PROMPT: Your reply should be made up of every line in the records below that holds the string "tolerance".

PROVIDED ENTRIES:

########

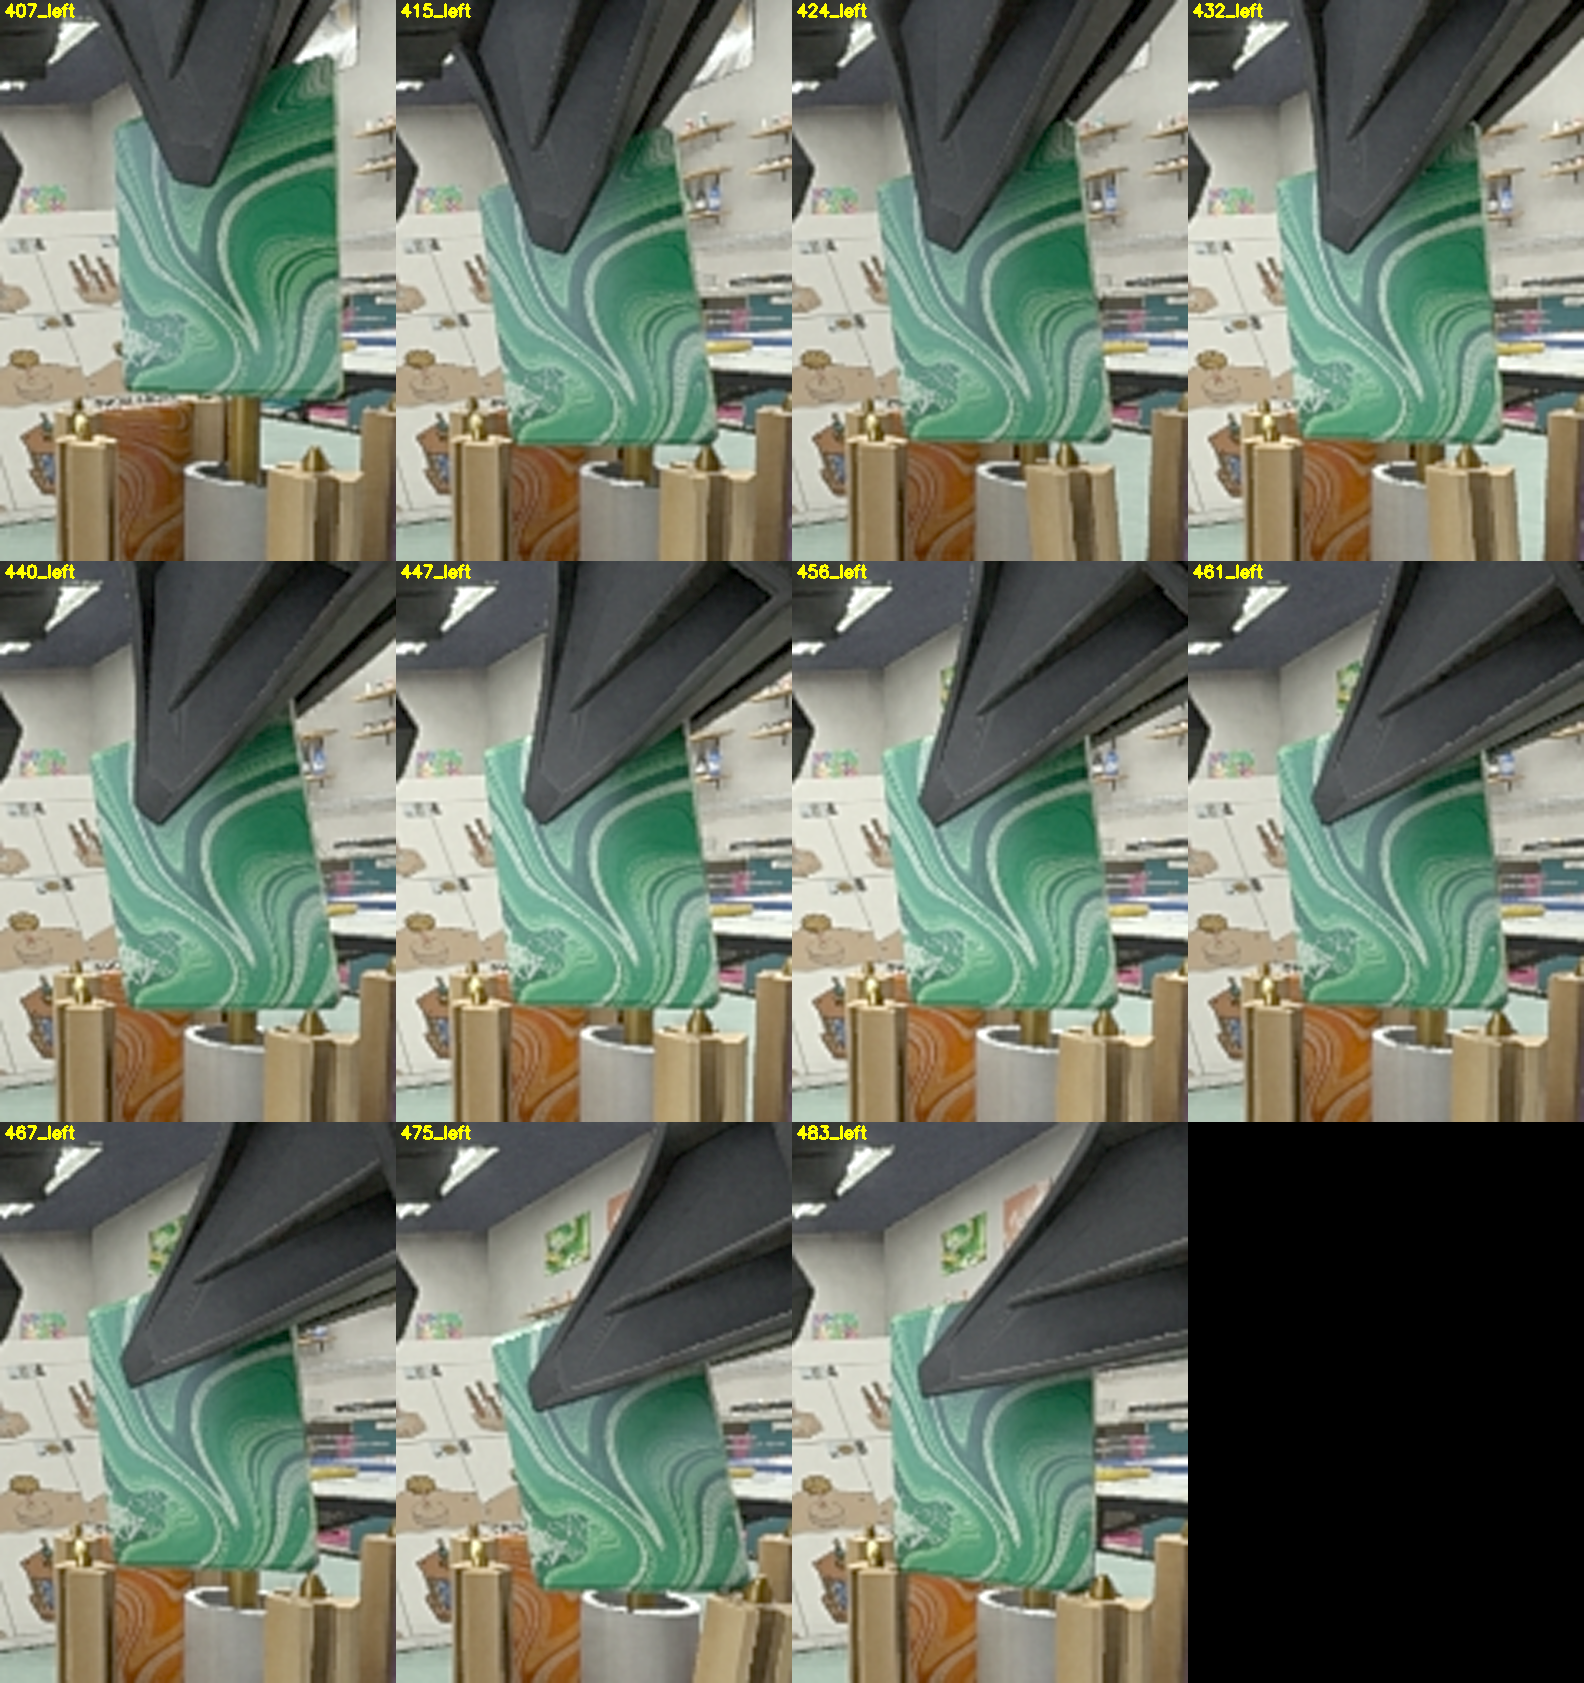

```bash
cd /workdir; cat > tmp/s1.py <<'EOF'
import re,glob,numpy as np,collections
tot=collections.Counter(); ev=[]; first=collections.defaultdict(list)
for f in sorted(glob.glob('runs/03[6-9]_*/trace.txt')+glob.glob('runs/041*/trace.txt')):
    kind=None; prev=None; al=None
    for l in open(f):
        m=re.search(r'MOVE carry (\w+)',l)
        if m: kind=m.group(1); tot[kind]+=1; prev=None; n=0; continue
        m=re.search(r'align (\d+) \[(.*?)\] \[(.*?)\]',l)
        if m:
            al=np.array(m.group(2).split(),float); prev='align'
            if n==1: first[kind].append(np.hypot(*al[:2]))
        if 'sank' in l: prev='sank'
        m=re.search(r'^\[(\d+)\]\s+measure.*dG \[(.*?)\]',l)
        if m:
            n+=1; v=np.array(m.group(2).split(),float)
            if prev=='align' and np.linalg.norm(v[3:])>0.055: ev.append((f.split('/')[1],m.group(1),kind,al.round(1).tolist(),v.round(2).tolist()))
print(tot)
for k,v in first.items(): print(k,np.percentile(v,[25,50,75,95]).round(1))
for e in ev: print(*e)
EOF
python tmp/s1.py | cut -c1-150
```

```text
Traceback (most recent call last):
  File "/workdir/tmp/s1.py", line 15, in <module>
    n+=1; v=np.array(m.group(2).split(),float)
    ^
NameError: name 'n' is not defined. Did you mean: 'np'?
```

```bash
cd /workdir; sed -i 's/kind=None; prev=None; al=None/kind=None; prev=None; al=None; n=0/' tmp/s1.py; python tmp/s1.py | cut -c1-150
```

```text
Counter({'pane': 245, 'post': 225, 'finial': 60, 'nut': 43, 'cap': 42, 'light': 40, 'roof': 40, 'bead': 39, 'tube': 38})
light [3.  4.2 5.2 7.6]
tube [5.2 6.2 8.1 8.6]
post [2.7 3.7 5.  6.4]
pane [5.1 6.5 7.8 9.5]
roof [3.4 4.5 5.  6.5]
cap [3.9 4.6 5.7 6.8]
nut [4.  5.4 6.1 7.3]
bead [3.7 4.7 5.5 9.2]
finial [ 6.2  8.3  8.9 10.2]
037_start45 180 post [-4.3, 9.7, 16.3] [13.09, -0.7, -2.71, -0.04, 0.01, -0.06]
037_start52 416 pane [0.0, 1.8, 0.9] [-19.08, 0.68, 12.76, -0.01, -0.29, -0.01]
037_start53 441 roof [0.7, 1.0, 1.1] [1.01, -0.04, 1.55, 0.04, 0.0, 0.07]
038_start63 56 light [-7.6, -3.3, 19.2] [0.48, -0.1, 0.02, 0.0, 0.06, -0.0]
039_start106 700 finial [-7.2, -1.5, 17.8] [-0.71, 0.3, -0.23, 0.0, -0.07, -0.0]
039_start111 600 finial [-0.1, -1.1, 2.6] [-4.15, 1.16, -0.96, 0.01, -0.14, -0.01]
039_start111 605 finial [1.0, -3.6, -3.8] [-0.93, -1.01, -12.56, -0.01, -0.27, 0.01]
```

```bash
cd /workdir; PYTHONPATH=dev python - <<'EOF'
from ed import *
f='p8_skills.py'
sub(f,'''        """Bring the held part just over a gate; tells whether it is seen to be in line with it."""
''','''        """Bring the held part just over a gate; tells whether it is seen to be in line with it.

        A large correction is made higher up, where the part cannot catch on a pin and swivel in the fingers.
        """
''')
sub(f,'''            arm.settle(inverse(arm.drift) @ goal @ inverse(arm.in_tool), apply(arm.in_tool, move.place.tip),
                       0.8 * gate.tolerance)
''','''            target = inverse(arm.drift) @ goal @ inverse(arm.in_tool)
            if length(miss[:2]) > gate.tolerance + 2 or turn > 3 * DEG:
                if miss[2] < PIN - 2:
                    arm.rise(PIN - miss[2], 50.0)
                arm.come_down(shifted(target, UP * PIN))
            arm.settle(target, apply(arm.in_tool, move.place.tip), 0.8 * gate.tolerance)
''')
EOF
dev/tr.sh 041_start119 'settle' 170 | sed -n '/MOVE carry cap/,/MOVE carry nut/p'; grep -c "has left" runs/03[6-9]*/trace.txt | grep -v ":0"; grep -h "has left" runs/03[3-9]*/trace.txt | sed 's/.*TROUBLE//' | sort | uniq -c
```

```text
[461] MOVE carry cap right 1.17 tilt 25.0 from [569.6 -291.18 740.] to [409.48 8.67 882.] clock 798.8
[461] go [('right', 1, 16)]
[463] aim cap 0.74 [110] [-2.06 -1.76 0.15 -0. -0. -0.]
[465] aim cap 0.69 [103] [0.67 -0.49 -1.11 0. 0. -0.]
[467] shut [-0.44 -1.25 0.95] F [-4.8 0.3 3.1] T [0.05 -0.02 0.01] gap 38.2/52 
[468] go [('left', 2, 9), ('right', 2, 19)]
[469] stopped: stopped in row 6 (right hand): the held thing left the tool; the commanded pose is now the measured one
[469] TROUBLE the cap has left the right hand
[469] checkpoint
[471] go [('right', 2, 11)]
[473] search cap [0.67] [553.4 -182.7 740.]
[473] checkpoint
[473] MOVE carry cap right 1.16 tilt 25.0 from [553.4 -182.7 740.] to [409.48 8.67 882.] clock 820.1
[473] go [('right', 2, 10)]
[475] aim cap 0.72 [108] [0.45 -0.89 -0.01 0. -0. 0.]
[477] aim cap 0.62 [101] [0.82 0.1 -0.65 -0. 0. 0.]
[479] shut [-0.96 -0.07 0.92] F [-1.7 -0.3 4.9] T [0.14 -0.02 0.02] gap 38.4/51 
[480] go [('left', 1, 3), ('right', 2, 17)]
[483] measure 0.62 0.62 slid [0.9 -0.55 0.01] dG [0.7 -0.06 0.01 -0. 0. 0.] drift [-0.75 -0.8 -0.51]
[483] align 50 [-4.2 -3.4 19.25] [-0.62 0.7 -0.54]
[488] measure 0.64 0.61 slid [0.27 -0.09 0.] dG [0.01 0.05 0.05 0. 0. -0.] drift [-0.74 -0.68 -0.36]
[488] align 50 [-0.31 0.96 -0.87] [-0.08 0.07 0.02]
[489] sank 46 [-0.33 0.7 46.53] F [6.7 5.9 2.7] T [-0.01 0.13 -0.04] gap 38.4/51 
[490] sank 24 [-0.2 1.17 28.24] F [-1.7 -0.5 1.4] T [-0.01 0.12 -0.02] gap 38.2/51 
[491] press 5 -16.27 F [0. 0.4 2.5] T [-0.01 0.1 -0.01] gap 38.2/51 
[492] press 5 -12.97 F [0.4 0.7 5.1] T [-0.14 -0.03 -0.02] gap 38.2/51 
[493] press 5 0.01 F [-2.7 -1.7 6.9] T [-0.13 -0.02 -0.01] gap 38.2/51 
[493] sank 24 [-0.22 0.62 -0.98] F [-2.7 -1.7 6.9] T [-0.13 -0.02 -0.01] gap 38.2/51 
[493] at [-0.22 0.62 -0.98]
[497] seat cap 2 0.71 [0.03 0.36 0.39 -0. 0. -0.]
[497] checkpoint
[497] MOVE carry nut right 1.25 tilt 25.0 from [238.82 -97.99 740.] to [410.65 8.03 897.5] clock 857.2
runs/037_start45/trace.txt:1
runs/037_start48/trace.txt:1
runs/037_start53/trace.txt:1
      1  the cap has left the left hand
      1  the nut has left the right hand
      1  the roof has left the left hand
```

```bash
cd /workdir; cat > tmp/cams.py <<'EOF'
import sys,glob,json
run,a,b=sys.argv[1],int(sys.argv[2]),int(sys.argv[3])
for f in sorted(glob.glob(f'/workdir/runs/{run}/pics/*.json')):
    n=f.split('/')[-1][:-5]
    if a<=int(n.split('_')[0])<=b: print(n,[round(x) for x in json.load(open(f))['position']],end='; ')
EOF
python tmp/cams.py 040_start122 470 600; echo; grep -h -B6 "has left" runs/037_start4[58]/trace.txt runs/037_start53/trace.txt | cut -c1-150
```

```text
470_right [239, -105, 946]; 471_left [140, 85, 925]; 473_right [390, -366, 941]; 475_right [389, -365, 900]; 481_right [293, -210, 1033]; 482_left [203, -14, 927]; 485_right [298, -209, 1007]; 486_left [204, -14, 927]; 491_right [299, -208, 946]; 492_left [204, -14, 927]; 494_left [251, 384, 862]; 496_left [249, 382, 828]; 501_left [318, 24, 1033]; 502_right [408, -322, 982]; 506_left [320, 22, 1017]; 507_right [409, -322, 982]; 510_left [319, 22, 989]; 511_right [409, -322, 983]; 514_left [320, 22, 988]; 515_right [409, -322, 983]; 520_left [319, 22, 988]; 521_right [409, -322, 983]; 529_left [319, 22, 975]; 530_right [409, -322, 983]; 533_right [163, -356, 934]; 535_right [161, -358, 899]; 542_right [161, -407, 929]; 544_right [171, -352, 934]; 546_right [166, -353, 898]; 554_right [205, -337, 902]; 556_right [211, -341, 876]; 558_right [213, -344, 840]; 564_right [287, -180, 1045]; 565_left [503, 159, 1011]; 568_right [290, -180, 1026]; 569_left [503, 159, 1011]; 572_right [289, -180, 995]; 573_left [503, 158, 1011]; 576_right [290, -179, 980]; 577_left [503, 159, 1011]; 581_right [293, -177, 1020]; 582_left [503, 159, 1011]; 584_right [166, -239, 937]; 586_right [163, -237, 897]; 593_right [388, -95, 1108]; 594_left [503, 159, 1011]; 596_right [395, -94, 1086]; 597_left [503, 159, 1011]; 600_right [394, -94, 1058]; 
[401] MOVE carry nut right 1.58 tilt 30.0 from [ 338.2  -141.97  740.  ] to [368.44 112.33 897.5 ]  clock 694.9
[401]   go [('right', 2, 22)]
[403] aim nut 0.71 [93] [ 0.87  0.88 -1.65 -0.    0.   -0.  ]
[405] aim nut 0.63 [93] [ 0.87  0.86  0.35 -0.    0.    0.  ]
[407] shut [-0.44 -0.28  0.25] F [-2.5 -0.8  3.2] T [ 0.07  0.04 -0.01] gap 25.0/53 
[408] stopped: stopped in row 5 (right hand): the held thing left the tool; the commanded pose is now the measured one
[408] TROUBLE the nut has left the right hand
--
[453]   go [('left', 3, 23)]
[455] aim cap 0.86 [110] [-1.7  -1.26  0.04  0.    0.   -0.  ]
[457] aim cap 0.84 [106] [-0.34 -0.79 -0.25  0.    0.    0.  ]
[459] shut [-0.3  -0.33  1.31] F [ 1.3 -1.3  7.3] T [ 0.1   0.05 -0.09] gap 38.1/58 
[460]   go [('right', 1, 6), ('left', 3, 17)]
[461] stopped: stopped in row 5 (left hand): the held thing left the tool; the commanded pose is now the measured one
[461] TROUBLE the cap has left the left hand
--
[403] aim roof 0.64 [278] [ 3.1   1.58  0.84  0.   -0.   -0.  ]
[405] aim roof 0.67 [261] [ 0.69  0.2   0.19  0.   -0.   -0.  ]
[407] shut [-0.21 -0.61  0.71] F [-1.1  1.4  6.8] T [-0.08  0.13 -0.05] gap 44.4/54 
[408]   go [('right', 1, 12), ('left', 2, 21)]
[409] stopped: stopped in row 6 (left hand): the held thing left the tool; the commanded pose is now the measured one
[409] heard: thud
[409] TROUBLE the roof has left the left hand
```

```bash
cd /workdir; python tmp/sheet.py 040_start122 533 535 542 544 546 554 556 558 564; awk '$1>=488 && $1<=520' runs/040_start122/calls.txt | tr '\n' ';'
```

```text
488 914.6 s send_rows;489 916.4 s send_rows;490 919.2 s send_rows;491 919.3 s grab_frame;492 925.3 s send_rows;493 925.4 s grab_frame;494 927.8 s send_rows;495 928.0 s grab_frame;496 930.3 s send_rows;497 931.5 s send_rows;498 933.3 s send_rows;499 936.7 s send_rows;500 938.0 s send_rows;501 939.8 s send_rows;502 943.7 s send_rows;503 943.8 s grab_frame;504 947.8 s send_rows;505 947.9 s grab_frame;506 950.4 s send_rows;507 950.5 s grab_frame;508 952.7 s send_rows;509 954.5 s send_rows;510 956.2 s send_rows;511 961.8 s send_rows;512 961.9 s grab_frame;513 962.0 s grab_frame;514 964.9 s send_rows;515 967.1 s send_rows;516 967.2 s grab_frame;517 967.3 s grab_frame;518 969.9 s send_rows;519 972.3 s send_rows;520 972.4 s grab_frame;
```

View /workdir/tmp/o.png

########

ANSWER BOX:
                       0.8 * gate.tolerance)
            if length(miss[:2]) > gate.tolerance + 2 or turn > 3 * DEG:
            arm.settle(target, apply(arm.in_tool, move.place.tip), 0.8 * gate.tolerance)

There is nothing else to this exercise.